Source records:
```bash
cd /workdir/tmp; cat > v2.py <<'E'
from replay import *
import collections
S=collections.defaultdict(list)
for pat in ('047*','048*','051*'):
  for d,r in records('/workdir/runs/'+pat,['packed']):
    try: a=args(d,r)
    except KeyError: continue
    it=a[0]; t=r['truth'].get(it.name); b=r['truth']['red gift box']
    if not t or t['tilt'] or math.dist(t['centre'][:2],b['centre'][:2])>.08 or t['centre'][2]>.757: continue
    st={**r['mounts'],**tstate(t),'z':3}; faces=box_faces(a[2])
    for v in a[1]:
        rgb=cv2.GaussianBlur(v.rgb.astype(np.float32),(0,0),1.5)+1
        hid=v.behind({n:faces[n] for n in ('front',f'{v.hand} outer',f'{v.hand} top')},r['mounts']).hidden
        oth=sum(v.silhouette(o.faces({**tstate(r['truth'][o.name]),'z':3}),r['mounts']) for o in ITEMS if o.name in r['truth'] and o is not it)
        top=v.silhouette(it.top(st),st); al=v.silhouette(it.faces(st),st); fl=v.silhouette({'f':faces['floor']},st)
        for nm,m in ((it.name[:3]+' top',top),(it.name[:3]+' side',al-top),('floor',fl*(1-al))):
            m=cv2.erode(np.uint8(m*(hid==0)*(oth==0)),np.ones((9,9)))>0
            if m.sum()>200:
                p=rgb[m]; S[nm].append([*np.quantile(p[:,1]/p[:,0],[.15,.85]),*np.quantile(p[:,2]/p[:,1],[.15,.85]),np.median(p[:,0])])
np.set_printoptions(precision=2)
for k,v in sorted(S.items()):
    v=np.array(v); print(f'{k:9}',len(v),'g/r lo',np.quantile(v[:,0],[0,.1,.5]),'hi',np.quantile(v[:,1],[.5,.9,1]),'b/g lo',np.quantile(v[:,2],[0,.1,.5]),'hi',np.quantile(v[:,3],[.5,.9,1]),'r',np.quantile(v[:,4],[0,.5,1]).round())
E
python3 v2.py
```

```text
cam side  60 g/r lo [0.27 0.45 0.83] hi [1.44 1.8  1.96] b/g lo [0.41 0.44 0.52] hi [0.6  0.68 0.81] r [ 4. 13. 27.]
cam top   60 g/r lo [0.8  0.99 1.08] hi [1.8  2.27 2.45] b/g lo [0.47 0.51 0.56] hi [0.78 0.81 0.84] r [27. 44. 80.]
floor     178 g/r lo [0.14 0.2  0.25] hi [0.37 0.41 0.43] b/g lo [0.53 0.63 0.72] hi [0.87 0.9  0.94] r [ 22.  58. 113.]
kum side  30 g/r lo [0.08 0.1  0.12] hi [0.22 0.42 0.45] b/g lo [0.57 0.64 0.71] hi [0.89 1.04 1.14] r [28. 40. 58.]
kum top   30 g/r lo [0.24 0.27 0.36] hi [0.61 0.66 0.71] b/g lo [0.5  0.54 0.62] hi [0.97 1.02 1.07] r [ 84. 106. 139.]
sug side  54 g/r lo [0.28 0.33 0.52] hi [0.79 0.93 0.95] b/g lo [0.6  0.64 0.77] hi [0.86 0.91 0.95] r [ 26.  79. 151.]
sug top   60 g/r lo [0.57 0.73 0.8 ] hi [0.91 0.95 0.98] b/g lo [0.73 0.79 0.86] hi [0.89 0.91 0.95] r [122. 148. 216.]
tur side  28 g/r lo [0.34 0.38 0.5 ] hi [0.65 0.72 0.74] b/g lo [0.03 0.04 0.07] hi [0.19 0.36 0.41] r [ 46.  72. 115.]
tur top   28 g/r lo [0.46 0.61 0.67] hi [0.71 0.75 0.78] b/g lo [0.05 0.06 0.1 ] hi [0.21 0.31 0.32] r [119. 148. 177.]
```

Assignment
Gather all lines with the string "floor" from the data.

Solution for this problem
        top=v.silhouette(it.top(st),st); al=v.silhouette(it.faces(st),st); fl=v.silhouette({'f':faces['floor']},st)
        for nm,m in ((it.name[:3]+' top',top),(it.name[:3]+' side',al-top),('floor',fl*(1-al))):
floor     178 g/r lo [0.14 0.2  0.25] hi [0.37 0.41 0.43] b/g lo [0.53 0.63 0.72] hi [0.87 0.9  0.94] r [ 22.  58. 113.]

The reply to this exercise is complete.